SMTP is skipped (not an error) if [smtp] is not configured.

In scope

  • IMAP LOGIN (PLAIN, LOGIN, future SASL mechanisms as they're added).
  • SMTP AUTH using the existing lettre client path. Reads the SMTP-specific keychain key (<account>/<smtp_username>@<smtp_host>), which on split-host providers (Gmail) is distinct from the IMAP entry.
  • Both transport modes per protocol: implicit TLS and STARTTLS.
  • TLS fingerprint pinning honored on both: a pinned IMAP cert that mismatches still fails; SMTP cert validation uses the configured trust path.
  • Audit emission for the verification attempts, marked so audit consumers can distinguish them from real server-mode auth records.

Open design questions

  • Flag vs subcommand. --dry-run --with-auth keeps everything under one umbrella but adds combinatorial flag complexity. A separate verify-credentials subcommand is more discoverable.
  • Multi-account behavior. Iterate every [[accounts]] and report per-account, or require --account <id>? Iterating risks rate-limit hits against shared providers (Gmail throttles repeated AUTH attempts).
  • Audit source kind. Should the emitted Auth records carry a source = "verify" tag (or equivalent) so audit consumers can filter, or should they be indistinguishable from real server auth? Indistinguishable preserves audit fidelity; tagged keeps verification noise out of usage analytics.
  • Failure-mode coverage in error suggestions. Where to draw the line between "diagnostic suggestion" and "support article"? E.g., for SMTP 535 on Gmail, suggest checking App Password / 2FA / "Less secure apps"?

Out of scope

  • Token-exchange flows (OAuth refresh, etc.) — those go elsewhere.
  • Folder-listing or message-fetch validation — separate concern.
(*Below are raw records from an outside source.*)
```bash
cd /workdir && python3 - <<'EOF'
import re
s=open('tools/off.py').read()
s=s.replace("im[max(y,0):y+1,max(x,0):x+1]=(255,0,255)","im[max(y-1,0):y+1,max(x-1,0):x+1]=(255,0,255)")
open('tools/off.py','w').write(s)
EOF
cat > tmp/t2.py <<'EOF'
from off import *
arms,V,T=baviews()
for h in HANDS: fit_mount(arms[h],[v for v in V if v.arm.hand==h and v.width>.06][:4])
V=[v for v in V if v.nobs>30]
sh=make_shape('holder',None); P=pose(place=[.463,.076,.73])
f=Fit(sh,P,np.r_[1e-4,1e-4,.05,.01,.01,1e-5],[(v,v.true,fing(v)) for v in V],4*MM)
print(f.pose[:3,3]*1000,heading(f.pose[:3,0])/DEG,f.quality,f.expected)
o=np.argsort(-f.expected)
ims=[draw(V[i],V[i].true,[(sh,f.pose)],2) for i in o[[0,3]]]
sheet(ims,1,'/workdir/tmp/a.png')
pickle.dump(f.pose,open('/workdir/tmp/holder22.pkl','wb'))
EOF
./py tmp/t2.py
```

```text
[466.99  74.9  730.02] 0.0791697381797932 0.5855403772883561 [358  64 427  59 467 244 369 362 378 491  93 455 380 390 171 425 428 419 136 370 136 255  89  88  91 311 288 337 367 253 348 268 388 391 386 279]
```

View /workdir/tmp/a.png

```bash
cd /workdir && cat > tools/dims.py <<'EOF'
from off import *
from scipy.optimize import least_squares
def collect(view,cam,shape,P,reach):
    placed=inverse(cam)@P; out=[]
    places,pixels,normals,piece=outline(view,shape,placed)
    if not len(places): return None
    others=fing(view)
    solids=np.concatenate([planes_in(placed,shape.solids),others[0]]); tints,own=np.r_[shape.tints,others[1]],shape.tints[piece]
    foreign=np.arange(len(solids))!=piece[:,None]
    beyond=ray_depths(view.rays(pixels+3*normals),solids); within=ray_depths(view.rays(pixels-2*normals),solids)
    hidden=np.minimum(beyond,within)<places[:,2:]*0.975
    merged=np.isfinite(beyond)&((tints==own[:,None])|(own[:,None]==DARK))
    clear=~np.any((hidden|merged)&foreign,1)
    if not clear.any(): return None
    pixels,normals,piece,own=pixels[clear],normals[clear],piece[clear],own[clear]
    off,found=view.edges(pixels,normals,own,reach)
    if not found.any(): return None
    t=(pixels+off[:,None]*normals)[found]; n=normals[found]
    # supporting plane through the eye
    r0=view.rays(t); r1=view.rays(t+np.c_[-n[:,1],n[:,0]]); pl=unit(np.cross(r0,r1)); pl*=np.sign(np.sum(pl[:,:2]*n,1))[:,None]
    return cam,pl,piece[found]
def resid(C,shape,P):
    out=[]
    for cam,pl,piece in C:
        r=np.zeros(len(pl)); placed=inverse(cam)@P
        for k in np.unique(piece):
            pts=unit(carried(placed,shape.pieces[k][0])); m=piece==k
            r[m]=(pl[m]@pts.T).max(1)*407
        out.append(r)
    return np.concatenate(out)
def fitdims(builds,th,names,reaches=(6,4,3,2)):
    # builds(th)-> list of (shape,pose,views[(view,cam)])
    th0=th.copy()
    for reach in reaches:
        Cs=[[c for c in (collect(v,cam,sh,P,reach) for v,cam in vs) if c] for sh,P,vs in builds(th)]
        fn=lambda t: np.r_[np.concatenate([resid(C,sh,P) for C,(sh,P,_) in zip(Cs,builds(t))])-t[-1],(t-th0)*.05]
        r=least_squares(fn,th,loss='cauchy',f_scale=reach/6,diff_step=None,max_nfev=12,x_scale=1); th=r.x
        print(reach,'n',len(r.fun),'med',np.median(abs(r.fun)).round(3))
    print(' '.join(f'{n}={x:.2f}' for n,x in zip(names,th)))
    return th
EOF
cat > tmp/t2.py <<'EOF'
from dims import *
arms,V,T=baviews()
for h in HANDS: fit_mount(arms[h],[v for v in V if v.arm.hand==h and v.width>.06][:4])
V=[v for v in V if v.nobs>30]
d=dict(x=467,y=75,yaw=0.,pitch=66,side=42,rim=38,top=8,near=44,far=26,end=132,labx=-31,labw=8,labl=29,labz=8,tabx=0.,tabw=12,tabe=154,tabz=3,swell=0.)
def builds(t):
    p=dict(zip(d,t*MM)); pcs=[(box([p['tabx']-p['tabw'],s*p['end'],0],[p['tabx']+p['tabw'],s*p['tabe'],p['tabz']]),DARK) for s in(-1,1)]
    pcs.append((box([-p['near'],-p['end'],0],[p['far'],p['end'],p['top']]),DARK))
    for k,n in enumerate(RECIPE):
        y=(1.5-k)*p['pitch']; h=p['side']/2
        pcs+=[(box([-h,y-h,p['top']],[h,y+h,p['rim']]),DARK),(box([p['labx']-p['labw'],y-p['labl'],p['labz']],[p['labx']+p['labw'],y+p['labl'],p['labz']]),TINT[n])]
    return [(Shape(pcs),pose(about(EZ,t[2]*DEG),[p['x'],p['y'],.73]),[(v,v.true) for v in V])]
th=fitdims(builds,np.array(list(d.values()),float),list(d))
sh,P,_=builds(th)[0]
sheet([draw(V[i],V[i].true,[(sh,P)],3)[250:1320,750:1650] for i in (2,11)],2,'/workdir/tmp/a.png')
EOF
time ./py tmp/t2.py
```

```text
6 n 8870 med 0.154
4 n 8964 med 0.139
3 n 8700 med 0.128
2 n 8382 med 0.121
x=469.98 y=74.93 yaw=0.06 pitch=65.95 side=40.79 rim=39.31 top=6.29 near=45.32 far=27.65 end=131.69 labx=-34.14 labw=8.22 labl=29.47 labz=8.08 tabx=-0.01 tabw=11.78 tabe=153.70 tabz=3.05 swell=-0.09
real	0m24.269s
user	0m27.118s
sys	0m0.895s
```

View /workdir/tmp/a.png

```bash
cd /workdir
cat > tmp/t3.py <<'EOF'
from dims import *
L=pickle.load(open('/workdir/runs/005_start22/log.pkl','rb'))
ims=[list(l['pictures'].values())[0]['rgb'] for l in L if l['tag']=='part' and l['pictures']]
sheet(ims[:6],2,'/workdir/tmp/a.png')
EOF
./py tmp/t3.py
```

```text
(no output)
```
Could be a later verify-permissions mode.
  • Actually sending a test email — the --quit-after AUTH equivalent is what's wanted; transacting a message has different blast radius.

Related docs

The quickstart workarounds using openssl s_client (IMAP) and swaks (SMTP) landed alongside this issue:

  • docs/quickstart-gmail.md → "Optional: verify the credential authenticates" (IMAP) and the SMTP verify step inside "Optional: enable sending"
  • docs/quickstart-proton-bridge.md → "Optional: verify the credential authenticates" (IMAP) and the SMTP verify subsection inside "Optional: enable sending"
  • docs/troubleshooting.md → credential verification section, cross-linking both quickstart subsections

Once this feature ships, all four quickstart subsections (and the troubleshooting cross-link) should be retitled to point at the new flag/subcommand, with the raw-IMAP and swaks recipes demoted to "manual alternative" footnotes.